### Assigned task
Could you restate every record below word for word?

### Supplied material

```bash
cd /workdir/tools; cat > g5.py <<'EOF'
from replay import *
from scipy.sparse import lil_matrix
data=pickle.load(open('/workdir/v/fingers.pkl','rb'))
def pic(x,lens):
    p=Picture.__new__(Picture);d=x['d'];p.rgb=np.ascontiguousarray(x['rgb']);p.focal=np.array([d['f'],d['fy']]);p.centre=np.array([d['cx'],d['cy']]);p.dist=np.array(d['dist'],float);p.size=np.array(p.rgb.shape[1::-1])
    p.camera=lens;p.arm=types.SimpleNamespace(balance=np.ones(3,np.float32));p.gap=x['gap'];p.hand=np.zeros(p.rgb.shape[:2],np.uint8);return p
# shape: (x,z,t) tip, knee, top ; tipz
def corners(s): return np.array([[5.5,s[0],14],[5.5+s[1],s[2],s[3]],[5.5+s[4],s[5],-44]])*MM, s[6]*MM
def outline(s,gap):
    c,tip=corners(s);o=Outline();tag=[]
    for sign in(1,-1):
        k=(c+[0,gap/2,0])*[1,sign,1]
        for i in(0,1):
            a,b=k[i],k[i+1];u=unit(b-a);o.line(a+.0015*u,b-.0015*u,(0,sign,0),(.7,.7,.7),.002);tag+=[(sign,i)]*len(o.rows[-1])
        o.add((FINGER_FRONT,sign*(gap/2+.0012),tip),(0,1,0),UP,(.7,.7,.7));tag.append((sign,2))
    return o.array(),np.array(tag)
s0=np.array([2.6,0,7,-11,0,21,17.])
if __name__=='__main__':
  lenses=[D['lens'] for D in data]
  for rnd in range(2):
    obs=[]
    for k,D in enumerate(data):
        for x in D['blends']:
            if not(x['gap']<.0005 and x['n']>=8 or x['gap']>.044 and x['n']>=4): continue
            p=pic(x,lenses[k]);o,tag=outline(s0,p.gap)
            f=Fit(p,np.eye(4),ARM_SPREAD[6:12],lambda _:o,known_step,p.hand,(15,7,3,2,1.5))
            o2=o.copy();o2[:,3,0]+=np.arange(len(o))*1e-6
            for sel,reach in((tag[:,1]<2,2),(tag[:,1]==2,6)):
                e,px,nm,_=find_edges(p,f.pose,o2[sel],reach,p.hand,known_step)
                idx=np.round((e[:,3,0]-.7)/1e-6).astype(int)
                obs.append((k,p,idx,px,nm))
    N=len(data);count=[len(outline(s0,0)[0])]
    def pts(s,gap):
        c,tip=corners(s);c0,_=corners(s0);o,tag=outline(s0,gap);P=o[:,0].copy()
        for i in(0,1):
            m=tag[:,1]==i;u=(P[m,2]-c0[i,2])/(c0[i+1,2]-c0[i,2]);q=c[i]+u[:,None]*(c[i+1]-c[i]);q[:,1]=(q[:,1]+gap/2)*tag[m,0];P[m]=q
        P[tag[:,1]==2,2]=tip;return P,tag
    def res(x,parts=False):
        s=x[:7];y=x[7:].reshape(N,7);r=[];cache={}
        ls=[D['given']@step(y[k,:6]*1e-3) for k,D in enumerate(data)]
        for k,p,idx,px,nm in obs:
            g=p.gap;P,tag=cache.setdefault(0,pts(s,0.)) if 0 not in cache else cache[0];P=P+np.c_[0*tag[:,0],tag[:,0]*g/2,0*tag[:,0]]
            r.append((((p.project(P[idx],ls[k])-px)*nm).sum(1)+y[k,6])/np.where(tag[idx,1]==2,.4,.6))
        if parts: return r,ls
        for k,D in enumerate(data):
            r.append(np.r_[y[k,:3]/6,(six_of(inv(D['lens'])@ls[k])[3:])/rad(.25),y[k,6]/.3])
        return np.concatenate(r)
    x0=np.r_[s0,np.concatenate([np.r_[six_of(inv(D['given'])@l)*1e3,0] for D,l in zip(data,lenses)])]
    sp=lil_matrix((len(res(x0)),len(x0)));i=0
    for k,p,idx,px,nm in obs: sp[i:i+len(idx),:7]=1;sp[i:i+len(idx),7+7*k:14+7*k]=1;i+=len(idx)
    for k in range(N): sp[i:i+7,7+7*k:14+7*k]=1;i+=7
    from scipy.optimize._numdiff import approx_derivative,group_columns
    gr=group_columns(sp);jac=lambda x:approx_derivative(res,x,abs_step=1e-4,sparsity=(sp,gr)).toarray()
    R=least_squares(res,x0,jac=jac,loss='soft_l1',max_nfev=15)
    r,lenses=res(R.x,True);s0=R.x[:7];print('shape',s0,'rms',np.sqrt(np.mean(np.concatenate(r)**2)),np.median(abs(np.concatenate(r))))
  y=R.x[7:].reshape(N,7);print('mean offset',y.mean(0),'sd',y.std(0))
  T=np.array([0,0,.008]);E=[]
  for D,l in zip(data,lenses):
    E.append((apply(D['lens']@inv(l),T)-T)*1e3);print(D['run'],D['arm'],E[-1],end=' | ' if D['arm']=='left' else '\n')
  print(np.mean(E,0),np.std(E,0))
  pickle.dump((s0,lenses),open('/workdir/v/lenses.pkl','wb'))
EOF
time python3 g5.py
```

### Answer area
```bash
cd /workdir/tools; cat > g5.py <<'EOF'
from replay import *
from scipy.sparse import lil_matrix
data=pickle.load(open('/workdir/v/fingers.pkl','rb'))
def pic(x,lens):
    p=Picture.__new__(Picture);d=x['d'];p.rgb=np.ascontiguousarray(x['rgb']);p.focal=np.array([d['f'],d['fy']]);p.centre=np.array([d['cx'],d['cy']]);p.dist=np.array(d['dist'],float);p.size=np.array(p.rgb.shape[1::-1])
    p.camera=lens;p.arm=types.SimpleNamespace(balance=np.ones(3,np.float32));p.gap=x['gap'];p.hand=np.zeros(p.rgb.shape[:2],np.uint8);return p
# shape: (x,z,t) tip, knee, top ; tipz
def corners(s): return np.array([[5.5,s[0],14],[5.5+s[1],s[2],s[3]],[5.5+s[4],s[5],-44]])*MM, s[6]*MM
def outline(s,gap):
    c,tip=corners(s);o=Outline();tag=[]
    for sign in(1,-1):
        k=(c+[0,gap/2,0])*[1,sign,1]
        for i in(0,1):
            a,b=k[i],k[i+1];u=unit(b-a);o.line(a+.0015*u,b-.0015*u,(0,sign,0),(.7,.7,.7),.002);tag+=[(sign,i)]*len(o.rows[-1])
        o.add((FINGER_FRONT,sign*(gap/2+.0012),tip),(0,1,0),UP,(.7,.7,.7));tag.append((sign,2))
    return o.array(),np.array(tag)
s0=np.array([2.6,0,7,-11,0,21,17.])
if __name__=='__main__':
  lenses=[D['lens'] for D in data]
  for rnd in range(2):
    obs=[]
    for k,D in enumerate(data):
        for x in D['blends']:
            if not(x['gap']<.0005 and x['n']>=8 or x['gap']>.044 and x['n']>=4): continue
            p=pic(x,lenses[k]);o,tag=outline(s0,p.gap)
            f=Fit(p,np.eye(4),ARM_SPREAD[6:12],lambda _:o,known_step,p.hand,(15,7,3,2,1.5))
            o2=o.copy();o2[:,3,0]+=np.arange(len(o))*1e-6
            for sel,reach in((tag[:,1]<2,2),(tag[:,1]==2,6)):
                e,px,nm,_=find_edges(p,f.pose,o2[sel],reach,p.hand,known_step)
                idx=np.round((e[:,3,0]-.7)/1e-6).astype(int)
                obs.append((k,p,idx,px,nm))
    N=len(data);count=[len(outline(s0,0)[0])]
    def pts(s,gap):
        c,tip=corners(s);c0,_=corners(s0);o,tag=outline(s0,gap);P=o[:,0].copy()
        for i in(0,1):
            m=tag[:,1]==i;u=(P[m,2]-c0[i,2])/(c0[i+1,2]-c0[i,2]);q=c[i]+u[:,None]*(c[i+1]-c[i]);q[:,1]=(q[:,1]+gap/2)*tag[m,0];P[m]=q
        P[tag[:,1]==2,2]=tip;return P,tag
    def res(x,parts=False):
        s=x[:7];y=x[7:].reshape(N,7);r=[];cache={}
        ls=[D['given']@step(y[k,:6]*1e-3) for k,D in enumerate(data)]
        for k,p,idx,px,nm in obs:
            g=p.gap;P,tag=cache.setdefault(0,pts(s,0.)) if 0 not in cache else cache[0];P=P+np.c_[0*tag[:,0],tag[:,0]*g/2,0*tag[:,0]]
            r.append((((p.project(P[idx],ls[k])-px)*nm).sum(1)+y[k,6])/np.where(tag[idx,1]==2,.4,.6))
        if parts: return r,ls
        for k,D in enumerate(data):
            r.append(np.r_[y[k,:3]/6,(six_of(inv(D['lens'])@ls[k])[3:])/rad(.25),y[k,6]/.3])
        return np.concatenate(r)
    x0=np.r_[s0,np.concatenate([np.r_[six_of(inv(D['given'])@l)*1e3,0] for D,l in zip(data,lenses)])]
    sp=lil_matrix((len(res(x0)),len(x0)));i=0
    for k,p,idx,px,nm in obs: sp[i:i+len(idx),:7]=1;sp[i:i+len(idx),7+7*k:14+7*k]=1;i+=len(idx)
    for k in range(N): sp[i:i+7,7+7*k:14+7*k]=1;i+=7
    from scipy.optimize._numdiff import approx_derivative,group_columns
    gr=group_columns(sp);jac=lambda x:approx_derivative(res,x,abs_step=1e-4,sparsity=(sp,gr)).toarray()
    R=least_squares(res,x0,jac=jac,loss='soft_l1',max_nfev=15)
    r,lenses=res(R.x,True);s0=R.x[:7];print('shape',s0,'rms',np.sqrt(np.mean(np.concatenate(r)**2)),np.median(abs(np.concatenate(r))))
  y=R.x[7:].reshape(N,7);print('mean offset',y.mean(0),'sd',y.std(0))
  T=np.array([0,0,.008]);E=[]
  for D,l in zip(data,lenses):
    E.append((apply(D['lens']@inv(l),T)-T)*1e3);print(D['run'],D['arm'],E[-1],end=' | ' if D['arm']=='left' else '\n')
  print(np.mean(E,0),np.std(E,0))
  pickle.dump((s0,lenses),open('/workdir/v/lenses.pkl','wb'))
EOF
time python3 g5.py
```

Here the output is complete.